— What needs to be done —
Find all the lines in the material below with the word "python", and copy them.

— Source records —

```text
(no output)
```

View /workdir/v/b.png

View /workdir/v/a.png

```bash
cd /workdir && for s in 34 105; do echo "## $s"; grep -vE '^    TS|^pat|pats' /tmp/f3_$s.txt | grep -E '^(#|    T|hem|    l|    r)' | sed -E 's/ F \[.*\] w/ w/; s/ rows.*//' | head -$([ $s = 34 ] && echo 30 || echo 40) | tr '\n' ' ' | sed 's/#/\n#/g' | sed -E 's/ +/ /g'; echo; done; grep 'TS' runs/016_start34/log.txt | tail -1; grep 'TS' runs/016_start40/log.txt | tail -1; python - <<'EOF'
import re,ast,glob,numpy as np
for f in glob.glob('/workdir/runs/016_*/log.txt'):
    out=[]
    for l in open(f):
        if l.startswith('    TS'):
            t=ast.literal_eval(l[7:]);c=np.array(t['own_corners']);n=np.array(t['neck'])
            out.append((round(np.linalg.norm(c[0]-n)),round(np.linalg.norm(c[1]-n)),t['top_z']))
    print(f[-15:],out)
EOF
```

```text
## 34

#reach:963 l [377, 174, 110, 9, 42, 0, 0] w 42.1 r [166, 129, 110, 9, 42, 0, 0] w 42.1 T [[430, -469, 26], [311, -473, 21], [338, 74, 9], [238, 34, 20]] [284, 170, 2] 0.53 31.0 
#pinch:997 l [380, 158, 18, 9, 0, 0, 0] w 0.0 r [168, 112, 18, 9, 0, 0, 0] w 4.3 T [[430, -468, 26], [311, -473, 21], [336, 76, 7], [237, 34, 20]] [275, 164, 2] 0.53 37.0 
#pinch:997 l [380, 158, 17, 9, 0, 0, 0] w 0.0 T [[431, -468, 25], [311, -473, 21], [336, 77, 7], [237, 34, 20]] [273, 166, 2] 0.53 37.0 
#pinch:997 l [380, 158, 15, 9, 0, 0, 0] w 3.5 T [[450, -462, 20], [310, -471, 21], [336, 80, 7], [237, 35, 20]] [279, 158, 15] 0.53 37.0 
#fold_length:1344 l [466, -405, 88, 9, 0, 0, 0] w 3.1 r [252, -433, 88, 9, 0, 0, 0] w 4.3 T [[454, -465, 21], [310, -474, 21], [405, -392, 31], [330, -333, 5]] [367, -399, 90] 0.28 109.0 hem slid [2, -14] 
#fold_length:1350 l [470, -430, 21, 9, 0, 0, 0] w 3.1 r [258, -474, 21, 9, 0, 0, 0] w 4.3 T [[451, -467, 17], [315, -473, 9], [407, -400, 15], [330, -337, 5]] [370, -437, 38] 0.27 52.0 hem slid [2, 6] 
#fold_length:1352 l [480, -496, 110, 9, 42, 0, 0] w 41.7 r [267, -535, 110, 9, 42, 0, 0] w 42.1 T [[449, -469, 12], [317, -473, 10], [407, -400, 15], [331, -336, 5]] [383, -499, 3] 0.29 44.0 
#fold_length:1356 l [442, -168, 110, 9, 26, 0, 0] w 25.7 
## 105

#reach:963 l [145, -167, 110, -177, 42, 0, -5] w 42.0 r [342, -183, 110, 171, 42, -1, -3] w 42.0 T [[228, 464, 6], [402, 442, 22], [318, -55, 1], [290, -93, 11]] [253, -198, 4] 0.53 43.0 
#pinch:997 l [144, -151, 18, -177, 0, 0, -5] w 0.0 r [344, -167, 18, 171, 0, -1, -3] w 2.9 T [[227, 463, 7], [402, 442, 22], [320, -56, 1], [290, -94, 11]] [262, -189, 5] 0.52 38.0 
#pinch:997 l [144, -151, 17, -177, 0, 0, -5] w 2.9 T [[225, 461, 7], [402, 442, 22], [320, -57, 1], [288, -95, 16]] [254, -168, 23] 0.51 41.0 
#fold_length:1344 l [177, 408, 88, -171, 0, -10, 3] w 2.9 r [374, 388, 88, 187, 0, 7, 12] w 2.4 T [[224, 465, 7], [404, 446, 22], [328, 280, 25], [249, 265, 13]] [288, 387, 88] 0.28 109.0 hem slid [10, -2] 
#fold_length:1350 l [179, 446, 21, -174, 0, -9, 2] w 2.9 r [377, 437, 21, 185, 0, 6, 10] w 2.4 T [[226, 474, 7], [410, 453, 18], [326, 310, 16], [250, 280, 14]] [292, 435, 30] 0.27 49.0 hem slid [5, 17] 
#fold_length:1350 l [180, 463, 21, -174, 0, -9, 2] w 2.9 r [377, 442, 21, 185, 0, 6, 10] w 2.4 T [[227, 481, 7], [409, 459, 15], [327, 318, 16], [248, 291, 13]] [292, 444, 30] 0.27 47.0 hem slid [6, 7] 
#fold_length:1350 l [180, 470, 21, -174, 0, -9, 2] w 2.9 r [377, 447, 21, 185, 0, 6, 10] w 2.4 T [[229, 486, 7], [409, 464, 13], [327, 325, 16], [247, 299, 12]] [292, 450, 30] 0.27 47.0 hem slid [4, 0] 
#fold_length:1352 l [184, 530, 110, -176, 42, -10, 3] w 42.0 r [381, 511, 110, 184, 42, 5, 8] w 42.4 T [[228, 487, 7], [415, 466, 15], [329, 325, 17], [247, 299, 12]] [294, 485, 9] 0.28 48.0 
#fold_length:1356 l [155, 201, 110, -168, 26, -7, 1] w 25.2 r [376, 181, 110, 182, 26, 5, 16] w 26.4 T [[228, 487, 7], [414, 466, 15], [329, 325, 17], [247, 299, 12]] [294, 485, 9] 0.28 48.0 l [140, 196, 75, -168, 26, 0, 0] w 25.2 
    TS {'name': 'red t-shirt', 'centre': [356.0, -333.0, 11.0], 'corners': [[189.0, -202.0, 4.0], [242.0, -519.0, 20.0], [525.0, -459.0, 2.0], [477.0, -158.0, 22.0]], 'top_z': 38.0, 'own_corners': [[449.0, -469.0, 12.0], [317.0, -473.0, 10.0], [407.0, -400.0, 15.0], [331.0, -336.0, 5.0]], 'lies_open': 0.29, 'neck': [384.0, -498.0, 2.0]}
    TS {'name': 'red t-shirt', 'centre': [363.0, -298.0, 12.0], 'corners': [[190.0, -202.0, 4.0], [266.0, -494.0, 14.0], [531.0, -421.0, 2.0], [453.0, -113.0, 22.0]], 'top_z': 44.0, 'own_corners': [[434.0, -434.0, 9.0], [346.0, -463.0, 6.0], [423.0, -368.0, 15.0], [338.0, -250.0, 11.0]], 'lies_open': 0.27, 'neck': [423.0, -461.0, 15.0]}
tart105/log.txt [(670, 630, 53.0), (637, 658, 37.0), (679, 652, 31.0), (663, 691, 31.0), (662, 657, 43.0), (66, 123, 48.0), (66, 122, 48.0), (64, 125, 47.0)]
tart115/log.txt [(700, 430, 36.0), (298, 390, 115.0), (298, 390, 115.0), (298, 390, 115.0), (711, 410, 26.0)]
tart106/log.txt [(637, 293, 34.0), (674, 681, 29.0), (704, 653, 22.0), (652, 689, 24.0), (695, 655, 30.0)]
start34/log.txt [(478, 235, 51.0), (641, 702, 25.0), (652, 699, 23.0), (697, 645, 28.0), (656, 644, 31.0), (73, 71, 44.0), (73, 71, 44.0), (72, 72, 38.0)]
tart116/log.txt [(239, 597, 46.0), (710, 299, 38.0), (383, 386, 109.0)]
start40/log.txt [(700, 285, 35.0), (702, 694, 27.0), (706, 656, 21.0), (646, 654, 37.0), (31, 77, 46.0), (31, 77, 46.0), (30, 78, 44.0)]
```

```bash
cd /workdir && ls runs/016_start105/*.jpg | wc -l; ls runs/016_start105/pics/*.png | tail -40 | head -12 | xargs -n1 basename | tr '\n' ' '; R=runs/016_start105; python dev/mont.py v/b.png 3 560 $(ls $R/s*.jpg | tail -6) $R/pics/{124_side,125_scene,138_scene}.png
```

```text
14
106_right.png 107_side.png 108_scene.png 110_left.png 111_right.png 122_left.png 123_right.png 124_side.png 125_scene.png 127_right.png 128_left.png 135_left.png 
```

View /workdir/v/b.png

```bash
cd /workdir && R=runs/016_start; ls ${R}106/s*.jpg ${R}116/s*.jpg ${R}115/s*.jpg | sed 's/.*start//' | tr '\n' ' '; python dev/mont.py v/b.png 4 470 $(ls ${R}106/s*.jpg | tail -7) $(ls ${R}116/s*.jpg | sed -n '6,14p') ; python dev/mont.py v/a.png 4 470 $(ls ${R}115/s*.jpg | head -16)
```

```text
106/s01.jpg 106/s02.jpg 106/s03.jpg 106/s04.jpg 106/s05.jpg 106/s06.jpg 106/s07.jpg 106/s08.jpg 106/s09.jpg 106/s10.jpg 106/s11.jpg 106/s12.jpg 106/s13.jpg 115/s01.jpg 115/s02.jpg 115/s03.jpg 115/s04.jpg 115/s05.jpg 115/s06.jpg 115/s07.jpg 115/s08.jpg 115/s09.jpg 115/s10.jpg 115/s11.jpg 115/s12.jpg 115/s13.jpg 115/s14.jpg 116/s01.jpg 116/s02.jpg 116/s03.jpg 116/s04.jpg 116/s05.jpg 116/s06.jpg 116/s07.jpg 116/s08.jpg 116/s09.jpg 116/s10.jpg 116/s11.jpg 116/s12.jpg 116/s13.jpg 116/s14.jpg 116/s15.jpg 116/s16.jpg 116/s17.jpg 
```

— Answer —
cd /workdir && for s in 34 105; do echo "## $s"; grep -vE '^    TS|^pat|pats' /tmp/f3_$s.txt | grep -E '^(#|    T|hem|    l|    r)' | sed -E 's/ F \[.*\] w/ w/; s/ rows.*//' | head -$([ $s = 34 ] && echo 30 || echo 40) | tr '\n' ' ' | sed 's/#/\n#/g' | sed -E 's/ +/ /g'; echo; done; grep 'TS' runs/016_start34/log.txt | tail -1; grep 'TS' runs/016_start40/log.txt | tail -1; python - <<'EOF'
cd /workdir && ls runs/016_start105/*.jpg | wc -l; ls runs/016_start105/pics/*.png | tail -40 | head -12 | xargs -n1 basename | tr '\n' ' '; R=runs/016_start105; python dev/mont.py v/b.png 3 560 $(ls $R/s*.jpg | tail -6) $R/pics/{124_side,125_scene,138_scene}.png
cd /workdir && R=runs/016_start; ls ${R}106/s*.jpg ${R}116/s*.jpg ${R}115/s*.jpg | sed 's/.*start//' | tr '\n' ' '; python dev/mont.py v/b.png 4 470 $(ls ${R}106/s*.jpg | tail -7) $(ls ${R}116/s*.jpg | sed -n '6,14p') ; python dev/mont.py v/a.png 4 470 $(ls ${R}115/s*.jpg | head -16)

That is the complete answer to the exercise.